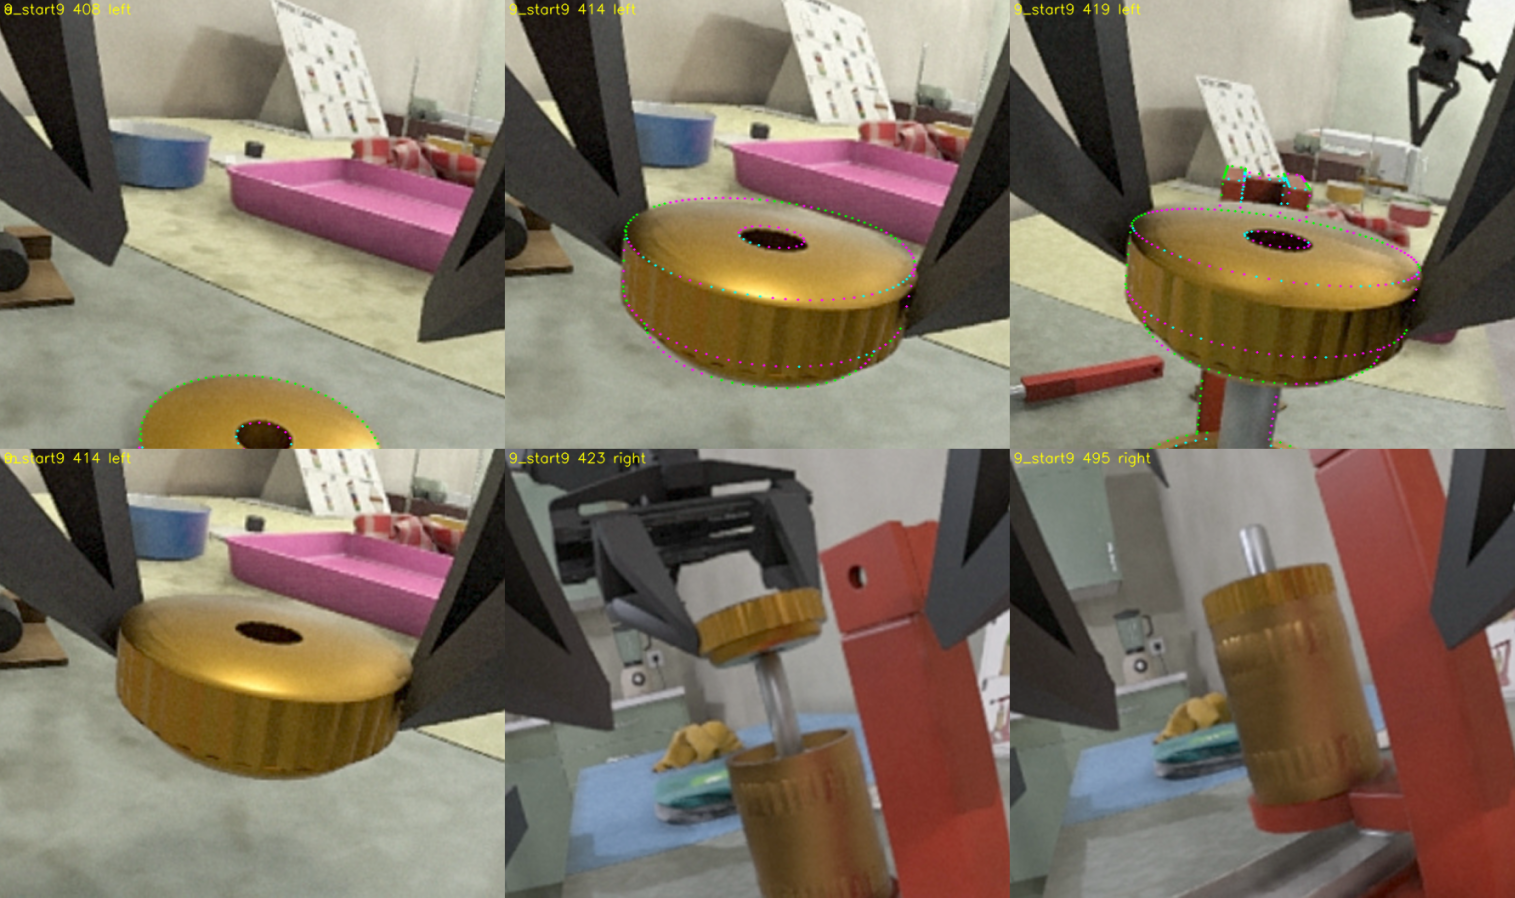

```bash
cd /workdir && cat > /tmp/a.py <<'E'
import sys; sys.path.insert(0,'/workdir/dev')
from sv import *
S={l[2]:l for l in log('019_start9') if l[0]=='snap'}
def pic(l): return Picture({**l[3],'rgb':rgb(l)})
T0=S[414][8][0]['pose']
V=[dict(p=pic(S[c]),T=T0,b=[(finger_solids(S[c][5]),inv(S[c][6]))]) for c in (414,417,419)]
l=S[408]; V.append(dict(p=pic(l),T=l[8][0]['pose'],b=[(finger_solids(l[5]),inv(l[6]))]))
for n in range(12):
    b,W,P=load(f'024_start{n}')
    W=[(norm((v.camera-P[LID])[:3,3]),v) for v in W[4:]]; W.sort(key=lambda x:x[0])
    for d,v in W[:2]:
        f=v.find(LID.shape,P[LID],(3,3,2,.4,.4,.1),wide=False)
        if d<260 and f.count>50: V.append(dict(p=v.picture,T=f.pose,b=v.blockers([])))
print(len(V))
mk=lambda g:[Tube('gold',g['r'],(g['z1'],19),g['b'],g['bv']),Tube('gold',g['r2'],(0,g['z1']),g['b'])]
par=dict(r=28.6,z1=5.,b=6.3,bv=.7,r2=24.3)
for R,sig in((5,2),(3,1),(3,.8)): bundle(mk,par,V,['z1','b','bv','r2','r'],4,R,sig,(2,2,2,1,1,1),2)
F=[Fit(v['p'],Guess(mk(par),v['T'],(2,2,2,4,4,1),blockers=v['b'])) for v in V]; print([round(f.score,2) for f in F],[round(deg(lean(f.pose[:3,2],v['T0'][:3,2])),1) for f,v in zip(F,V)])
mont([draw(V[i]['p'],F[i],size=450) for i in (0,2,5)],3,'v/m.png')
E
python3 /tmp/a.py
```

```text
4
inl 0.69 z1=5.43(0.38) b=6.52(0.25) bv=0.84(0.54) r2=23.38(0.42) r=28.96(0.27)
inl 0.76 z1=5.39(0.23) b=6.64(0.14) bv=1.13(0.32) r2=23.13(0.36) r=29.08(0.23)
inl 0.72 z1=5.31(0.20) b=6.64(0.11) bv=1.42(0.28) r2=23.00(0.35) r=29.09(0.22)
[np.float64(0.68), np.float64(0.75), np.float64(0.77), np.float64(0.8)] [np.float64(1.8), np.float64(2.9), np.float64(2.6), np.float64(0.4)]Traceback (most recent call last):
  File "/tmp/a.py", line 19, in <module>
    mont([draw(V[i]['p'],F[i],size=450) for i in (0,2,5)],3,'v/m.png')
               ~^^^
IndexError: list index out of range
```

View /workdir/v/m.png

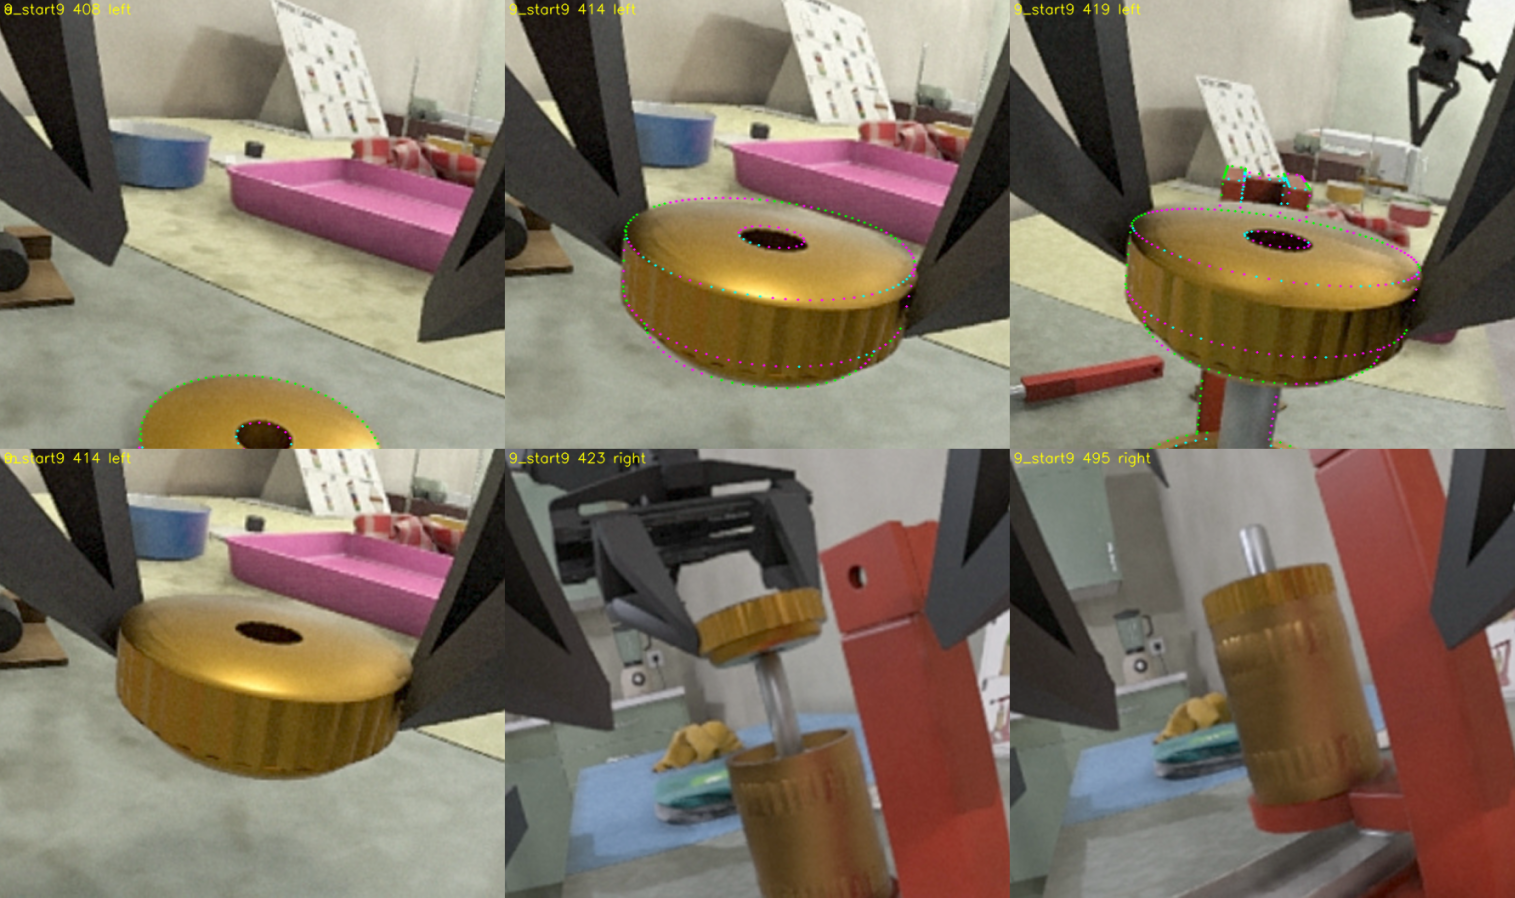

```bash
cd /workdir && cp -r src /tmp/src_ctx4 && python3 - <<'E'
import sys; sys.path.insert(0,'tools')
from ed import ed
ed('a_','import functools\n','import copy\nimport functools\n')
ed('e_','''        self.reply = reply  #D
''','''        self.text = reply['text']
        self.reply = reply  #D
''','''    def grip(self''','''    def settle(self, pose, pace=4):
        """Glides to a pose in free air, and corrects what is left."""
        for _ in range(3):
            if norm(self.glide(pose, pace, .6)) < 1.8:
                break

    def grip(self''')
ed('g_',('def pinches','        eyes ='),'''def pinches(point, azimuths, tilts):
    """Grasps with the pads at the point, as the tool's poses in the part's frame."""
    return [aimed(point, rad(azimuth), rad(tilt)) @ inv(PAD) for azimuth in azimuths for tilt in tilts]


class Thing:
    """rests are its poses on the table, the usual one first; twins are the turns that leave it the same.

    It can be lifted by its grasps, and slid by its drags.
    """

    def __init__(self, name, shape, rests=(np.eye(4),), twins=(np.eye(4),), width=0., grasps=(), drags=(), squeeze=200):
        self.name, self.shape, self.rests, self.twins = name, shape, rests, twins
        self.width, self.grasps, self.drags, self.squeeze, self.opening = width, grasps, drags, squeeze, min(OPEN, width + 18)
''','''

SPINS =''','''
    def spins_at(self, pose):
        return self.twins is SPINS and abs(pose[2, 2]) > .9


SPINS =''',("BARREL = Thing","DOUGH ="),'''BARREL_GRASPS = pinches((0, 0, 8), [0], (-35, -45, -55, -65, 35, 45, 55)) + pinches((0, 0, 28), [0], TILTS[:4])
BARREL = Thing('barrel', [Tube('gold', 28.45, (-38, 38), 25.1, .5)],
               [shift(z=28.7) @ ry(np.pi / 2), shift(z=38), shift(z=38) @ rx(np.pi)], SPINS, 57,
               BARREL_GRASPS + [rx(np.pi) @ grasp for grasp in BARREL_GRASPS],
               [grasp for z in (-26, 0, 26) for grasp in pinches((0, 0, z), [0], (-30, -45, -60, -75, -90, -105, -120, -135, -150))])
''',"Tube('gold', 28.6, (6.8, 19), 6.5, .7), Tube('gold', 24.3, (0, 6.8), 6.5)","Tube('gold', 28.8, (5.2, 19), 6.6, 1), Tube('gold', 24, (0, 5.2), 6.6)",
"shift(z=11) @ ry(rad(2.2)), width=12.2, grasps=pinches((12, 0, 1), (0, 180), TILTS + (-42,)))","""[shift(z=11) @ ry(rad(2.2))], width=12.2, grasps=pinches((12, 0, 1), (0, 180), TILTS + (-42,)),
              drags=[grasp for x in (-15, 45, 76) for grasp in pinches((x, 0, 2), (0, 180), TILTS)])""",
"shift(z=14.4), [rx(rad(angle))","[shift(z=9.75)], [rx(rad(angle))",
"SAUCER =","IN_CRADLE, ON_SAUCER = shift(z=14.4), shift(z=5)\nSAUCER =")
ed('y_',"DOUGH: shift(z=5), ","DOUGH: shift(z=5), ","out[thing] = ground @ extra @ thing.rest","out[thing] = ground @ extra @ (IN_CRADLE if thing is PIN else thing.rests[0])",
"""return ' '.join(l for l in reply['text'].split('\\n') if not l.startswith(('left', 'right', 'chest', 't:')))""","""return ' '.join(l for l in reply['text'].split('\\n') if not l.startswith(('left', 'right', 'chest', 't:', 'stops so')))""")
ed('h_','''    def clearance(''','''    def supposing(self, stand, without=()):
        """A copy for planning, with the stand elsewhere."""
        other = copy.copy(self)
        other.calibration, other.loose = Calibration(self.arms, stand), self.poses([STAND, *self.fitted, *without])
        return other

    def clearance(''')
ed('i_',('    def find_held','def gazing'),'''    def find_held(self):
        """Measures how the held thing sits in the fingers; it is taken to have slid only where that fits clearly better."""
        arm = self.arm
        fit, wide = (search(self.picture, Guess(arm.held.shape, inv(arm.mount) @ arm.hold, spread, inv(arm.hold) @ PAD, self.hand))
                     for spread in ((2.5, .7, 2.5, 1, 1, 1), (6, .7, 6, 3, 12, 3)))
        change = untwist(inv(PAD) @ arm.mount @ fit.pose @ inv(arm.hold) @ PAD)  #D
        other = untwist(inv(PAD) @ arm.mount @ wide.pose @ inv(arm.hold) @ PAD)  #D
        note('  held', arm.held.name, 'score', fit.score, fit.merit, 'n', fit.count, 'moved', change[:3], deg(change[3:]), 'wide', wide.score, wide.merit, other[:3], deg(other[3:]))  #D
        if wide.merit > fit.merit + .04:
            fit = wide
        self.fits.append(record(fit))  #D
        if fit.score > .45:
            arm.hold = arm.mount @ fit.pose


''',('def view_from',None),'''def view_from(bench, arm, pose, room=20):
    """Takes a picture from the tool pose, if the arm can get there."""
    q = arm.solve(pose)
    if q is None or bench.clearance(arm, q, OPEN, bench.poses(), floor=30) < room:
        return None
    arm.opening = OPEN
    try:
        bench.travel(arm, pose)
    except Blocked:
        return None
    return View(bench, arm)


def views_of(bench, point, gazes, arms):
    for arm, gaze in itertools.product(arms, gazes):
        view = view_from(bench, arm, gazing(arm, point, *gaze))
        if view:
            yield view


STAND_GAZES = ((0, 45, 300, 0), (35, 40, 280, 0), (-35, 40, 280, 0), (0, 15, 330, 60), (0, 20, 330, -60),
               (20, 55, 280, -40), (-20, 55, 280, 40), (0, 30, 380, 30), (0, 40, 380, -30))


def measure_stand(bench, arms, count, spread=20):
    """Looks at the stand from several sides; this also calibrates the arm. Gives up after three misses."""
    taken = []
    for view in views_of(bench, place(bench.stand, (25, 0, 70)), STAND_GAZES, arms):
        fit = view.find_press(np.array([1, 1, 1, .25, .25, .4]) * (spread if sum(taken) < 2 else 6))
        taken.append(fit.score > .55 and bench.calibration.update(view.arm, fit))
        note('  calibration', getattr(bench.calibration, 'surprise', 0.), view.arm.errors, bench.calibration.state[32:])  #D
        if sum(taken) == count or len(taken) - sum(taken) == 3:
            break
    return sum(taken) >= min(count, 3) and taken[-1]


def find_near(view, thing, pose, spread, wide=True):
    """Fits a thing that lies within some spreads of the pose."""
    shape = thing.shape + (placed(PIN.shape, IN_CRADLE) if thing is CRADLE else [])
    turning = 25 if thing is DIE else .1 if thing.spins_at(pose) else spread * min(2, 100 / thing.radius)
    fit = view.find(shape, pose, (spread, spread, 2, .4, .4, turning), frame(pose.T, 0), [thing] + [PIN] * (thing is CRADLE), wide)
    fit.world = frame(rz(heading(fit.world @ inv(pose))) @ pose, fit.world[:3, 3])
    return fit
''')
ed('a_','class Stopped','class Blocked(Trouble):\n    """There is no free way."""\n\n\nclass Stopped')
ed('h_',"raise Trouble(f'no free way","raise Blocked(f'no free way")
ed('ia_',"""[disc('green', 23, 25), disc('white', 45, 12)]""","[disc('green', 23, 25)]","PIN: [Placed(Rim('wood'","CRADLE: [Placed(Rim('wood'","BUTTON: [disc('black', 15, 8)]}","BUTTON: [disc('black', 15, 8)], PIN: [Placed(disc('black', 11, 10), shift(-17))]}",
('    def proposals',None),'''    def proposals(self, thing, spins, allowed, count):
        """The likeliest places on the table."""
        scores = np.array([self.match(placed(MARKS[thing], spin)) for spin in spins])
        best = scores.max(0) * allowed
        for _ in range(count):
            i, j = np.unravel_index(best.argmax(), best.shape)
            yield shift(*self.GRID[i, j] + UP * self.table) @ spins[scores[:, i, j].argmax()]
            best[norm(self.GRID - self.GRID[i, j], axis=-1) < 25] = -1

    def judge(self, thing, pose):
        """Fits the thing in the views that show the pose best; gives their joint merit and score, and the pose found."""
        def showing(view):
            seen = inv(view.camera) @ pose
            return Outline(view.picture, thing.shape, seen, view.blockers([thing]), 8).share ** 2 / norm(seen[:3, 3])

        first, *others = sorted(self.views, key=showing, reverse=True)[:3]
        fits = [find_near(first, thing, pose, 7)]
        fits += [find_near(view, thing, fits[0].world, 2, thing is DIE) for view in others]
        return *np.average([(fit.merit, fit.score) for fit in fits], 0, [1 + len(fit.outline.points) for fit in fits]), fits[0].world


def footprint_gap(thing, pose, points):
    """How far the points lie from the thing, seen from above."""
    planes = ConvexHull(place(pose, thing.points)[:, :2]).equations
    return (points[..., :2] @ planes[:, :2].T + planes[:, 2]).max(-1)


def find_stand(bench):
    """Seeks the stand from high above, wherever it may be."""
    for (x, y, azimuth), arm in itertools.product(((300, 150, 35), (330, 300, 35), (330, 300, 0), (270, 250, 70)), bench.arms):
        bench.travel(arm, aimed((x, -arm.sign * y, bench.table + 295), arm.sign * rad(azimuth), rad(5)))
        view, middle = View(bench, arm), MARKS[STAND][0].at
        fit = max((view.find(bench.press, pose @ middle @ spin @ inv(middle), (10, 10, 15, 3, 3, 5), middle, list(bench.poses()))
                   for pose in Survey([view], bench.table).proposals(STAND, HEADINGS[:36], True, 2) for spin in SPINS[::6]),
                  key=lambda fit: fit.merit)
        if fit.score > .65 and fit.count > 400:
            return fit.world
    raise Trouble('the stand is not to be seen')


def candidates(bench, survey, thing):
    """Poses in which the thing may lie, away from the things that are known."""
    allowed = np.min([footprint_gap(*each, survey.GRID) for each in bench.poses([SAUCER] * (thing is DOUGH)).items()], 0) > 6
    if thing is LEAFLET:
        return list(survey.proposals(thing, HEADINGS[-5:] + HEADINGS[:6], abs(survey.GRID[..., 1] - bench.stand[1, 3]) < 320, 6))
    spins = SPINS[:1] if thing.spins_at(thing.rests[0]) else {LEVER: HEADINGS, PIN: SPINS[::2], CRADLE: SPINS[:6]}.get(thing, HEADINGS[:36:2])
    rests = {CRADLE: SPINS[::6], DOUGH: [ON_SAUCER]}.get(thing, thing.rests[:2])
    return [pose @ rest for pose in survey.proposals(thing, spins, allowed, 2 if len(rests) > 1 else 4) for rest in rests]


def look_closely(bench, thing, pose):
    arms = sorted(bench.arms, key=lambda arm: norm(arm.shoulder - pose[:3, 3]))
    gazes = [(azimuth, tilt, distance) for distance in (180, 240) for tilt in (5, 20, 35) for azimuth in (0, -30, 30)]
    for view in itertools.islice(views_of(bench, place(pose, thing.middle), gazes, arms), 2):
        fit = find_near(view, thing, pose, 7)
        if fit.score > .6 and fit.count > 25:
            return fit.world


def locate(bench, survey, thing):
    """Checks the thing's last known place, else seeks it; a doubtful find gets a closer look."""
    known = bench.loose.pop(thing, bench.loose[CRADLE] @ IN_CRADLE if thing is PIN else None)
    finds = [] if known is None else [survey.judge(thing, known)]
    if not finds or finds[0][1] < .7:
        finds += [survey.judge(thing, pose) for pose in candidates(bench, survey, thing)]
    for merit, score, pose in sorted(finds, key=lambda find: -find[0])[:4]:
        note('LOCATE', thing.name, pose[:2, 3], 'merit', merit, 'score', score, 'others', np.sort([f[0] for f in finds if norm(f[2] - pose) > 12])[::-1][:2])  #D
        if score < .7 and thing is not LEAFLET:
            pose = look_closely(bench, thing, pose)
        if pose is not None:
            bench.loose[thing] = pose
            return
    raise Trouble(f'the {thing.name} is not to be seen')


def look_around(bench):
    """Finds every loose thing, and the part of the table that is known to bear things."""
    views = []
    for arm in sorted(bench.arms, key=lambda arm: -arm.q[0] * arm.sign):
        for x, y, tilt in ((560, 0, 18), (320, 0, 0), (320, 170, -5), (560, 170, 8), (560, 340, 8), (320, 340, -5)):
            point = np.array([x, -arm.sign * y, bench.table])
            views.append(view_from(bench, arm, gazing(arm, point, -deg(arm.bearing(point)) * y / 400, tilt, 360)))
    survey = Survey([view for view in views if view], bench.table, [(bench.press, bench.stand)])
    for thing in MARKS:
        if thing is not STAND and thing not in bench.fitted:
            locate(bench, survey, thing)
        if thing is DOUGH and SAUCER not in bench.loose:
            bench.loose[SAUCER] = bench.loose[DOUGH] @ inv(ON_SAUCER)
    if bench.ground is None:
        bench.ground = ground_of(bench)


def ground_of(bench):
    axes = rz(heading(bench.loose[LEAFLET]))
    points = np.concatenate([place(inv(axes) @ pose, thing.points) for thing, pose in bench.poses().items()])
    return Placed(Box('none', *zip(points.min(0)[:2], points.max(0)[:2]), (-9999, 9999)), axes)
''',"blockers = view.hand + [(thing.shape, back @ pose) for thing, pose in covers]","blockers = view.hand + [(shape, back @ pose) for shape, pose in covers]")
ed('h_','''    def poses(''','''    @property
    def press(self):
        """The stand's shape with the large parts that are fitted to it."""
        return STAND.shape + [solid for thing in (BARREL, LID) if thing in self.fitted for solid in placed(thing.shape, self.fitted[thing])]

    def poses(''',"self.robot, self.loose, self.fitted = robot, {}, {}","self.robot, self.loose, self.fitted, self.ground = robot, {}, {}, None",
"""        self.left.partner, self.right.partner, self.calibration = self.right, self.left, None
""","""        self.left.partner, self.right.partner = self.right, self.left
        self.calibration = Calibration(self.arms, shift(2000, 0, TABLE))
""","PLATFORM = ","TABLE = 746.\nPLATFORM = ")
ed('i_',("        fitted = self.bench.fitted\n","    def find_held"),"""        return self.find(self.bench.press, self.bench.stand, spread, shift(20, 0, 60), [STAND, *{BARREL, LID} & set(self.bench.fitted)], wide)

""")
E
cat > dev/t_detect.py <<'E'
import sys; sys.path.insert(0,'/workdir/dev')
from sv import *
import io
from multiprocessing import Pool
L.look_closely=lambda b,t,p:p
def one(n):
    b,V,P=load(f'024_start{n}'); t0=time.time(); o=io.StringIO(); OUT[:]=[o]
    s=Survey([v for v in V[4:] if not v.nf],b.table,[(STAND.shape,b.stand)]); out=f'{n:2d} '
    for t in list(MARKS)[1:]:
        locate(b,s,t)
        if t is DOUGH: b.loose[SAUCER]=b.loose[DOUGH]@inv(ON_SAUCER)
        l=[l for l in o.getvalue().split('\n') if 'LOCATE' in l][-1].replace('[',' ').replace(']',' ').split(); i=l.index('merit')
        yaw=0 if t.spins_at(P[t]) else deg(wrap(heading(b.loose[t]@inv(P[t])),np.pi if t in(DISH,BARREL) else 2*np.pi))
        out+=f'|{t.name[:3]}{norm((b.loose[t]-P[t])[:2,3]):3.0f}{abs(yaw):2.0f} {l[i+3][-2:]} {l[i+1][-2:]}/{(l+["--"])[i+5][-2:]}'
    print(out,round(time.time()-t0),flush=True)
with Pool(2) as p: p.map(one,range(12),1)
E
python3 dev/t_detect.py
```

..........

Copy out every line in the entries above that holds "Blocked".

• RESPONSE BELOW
    except Blocked:
ed('a_','class Stopped','class Blocked(Trouble):\n    """There is no free way."""\n\n\nclass Stopped')
ed('h_',"raise Trouble(f'no free way","raise Blocked(f'no free way")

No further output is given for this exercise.